El Papa, que visitaba Lesbos por segunda vez, acompañado por el obispo ortodoxo y el obispo católico, ha afirmado: “Estoy aquí para decirles que estoy cerca de ustedes de corazón; estoy aquí para ver sus rostros, para mirarlos a los ojos: ojos cargados de miedo y de esperanza, ojos que han visto la violencia y la pobreza, ojos surcados por demasiadas lágrimas. Hace cinco años, el Patriarca Ecuménico y querido hermano Bartolomé dijo en esta isla algo que me impactó: «El que les tiene miedo no los ha mirado a los ojos. El que les tiene miedo no ha visto sus rostros. El que les tiene miedo no ve a sus hijos. Olvida que la dignidad y la libertad trascienden el miedo y la división. Olvida que la migración no es un problema del Oriente Medio y del África septentrional, de Europa y de Grecia. Es un problema del mundo”.

            Si algo nos ha enseñado la pandemia es que todos estamos en la misma barca. Problemas universales, como los migrantes y refugiados, como la pobreza extrema, como el cambio climático afectan a todo el mundo y necesitan la cooperación de todos.

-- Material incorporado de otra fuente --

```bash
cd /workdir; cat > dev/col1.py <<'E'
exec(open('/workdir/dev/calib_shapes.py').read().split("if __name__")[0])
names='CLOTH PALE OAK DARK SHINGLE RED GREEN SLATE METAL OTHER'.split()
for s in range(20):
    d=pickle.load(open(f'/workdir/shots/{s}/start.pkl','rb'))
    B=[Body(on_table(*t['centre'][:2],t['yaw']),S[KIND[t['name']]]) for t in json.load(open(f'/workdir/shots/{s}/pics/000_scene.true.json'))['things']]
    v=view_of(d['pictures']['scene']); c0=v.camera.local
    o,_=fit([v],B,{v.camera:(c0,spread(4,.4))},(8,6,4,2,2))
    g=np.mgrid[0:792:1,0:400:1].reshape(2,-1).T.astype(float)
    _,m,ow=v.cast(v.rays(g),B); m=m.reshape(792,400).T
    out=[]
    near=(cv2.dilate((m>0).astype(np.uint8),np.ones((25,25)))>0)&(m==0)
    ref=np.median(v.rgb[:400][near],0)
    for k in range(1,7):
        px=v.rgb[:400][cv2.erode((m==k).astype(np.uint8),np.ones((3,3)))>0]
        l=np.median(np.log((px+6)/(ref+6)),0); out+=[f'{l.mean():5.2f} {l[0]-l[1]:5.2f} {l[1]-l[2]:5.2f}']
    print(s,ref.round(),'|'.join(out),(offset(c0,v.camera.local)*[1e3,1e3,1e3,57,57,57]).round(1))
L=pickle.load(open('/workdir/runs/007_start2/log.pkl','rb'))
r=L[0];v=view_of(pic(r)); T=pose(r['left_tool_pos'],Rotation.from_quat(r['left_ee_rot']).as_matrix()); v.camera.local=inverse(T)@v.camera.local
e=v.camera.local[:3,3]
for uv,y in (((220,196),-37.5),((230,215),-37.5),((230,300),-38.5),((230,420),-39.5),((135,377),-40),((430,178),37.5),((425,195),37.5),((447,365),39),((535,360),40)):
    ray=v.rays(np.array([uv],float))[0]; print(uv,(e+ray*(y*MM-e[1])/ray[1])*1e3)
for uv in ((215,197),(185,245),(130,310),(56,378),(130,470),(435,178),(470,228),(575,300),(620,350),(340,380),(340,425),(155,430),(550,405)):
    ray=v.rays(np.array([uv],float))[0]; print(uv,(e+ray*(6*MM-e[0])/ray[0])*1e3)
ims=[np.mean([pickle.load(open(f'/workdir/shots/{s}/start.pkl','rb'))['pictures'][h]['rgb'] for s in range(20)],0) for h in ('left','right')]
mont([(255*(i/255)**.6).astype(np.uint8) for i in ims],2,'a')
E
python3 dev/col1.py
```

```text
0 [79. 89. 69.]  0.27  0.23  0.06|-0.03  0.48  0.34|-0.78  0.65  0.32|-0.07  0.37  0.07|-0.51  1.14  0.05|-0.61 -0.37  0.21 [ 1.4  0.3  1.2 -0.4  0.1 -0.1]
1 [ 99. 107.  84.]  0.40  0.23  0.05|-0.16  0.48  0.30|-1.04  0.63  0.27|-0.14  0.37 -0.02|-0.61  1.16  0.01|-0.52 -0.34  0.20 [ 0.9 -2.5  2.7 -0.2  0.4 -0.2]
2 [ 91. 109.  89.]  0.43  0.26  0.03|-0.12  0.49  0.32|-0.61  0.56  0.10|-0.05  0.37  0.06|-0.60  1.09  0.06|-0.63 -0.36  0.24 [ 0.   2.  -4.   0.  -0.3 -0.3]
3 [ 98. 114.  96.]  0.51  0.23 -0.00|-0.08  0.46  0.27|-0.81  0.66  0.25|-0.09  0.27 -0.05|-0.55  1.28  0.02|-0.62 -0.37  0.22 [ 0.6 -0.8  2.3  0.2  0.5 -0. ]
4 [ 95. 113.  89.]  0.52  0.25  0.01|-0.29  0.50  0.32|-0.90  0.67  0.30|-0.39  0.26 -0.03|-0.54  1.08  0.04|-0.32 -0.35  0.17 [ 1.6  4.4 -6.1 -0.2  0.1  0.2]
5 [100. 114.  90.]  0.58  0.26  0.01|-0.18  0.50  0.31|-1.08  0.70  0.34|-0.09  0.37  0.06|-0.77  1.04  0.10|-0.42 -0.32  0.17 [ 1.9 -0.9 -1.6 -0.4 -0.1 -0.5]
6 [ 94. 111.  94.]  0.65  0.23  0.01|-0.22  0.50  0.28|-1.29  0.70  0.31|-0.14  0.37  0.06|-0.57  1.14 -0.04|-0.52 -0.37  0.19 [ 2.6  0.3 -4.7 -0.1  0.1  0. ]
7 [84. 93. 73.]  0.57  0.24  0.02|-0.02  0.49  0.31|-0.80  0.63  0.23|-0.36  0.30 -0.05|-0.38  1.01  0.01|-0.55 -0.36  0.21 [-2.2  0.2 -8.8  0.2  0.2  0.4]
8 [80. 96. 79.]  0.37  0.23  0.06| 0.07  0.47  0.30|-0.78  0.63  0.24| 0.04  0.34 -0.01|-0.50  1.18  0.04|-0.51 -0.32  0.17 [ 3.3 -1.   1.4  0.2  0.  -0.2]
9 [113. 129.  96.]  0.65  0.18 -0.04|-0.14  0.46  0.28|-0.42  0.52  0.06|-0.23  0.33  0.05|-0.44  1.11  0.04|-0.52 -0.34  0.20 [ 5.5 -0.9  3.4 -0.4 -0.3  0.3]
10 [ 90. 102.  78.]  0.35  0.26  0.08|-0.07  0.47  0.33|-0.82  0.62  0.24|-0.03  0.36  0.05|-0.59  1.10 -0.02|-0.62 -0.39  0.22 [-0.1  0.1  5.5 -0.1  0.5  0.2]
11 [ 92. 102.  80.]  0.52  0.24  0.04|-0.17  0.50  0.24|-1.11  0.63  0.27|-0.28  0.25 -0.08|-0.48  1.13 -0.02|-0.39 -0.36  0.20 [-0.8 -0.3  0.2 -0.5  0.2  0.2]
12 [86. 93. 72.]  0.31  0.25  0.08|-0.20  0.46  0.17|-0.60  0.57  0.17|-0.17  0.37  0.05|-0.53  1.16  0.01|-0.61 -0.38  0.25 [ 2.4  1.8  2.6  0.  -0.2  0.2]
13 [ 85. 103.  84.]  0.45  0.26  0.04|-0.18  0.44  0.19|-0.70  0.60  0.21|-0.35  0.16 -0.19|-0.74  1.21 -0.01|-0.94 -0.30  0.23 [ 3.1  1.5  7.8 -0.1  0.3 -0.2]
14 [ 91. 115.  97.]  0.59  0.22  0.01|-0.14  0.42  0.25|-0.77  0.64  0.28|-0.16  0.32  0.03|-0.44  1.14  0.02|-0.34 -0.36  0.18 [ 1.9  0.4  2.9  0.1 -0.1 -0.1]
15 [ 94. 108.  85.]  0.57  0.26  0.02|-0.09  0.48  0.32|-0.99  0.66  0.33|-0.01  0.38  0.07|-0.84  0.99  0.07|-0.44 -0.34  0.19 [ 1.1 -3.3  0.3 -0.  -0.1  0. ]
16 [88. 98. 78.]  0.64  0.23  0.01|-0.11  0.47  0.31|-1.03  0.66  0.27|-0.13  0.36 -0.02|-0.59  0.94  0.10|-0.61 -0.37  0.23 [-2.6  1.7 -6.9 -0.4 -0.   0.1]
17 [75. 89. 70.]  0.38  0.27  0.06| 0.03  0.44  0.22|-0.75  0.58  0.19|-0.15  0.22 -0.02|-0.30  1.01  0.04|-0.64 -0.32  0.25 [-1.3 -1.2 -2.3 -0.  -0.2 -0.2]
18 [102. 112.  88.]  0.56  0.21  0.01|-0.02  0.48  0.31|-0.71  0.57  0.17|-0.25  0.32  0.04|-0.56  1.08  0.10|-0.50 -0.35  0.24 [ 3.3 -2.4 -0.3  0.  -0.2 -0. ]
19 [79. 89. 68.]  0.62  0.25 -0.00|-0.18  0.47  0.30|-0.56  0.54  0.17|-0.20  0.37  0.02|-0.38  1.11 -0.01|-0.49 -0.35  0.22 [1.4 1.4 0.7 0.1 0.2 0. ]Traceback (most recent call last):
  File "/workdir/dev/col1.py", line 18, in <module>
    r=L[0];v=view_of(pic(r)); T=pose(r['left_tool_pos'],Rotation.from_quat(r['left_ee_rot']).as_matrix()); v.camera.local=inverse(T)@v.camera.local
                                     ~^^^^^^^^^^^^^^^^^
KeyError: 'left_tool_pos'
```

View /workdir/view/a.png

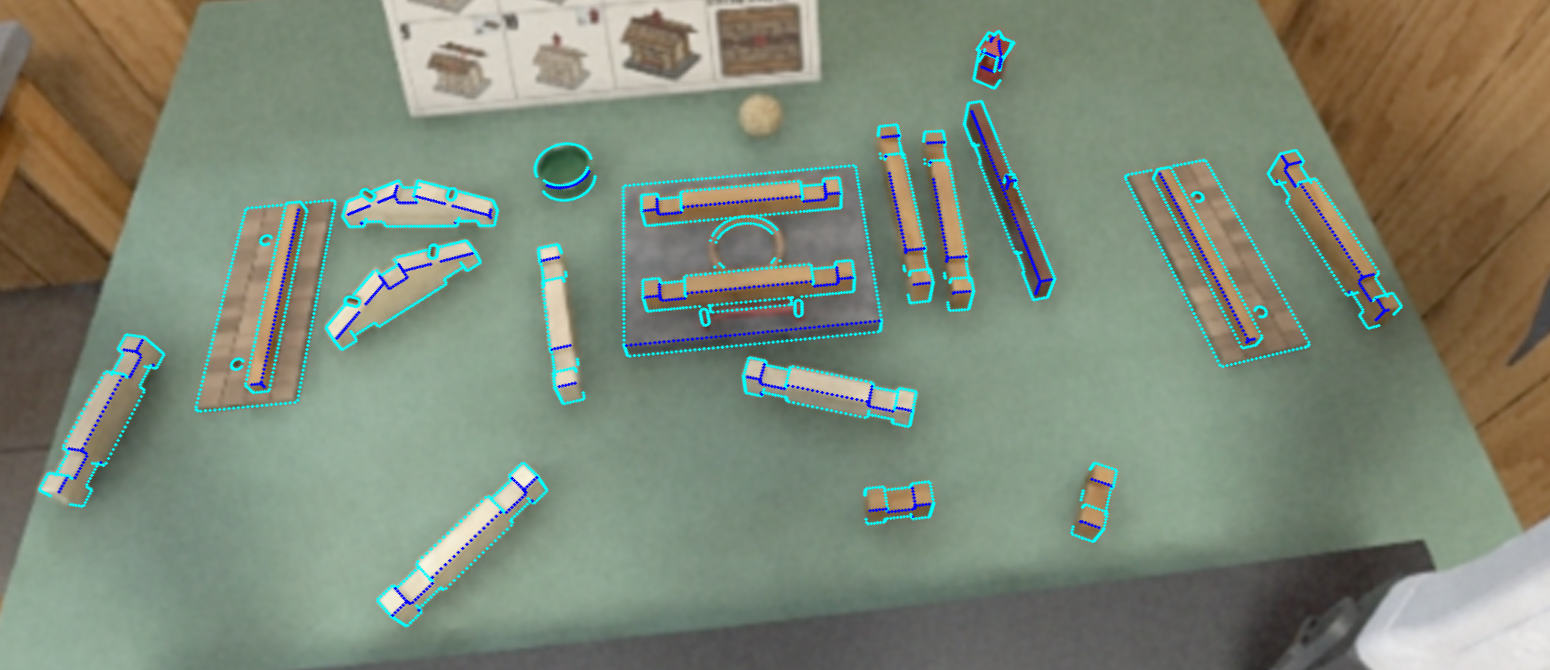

En una Europa miope, incapaz de reconocer sus raíces cristianas e incapaz de reconocer la fuerza siempre nueva del Evangelio, un hombre en solitario, vestido de blanco, sin más fuerza que la que le otorga el Evangelio, es capaz de defender, con palabras y con hechos, el valor de cada vida humana, de cada hombre y de cada mujer, hermanos al fin y al cabo de todos nosotros, porque nacidos de mujer, hijos de Dios y habitantes de una casa común: el mundo.

            Francisco ha recordado que nuestra civilización podría naufragar si no pone en el centro a cada hombre y a cada mujer, por encima de las cosas, por encima de los sistemas económicos, por encima de las ideologías amenazadoras y de los populismos que tantos votos dan. El mare nostrum podría ser también un mare mortuum (un mar de los muertos) y no sólo por ese inmenso cementerio sin lápidas en el que se está convirtiendo el Mediterráneo, sino porque el alma europea podría estar a punto de morir para la piedad y la compasión ante el sufrimiento ajeno, si el nombre de Jesús ya no significa nada o no puede ser invocado con temblor y con dulzura.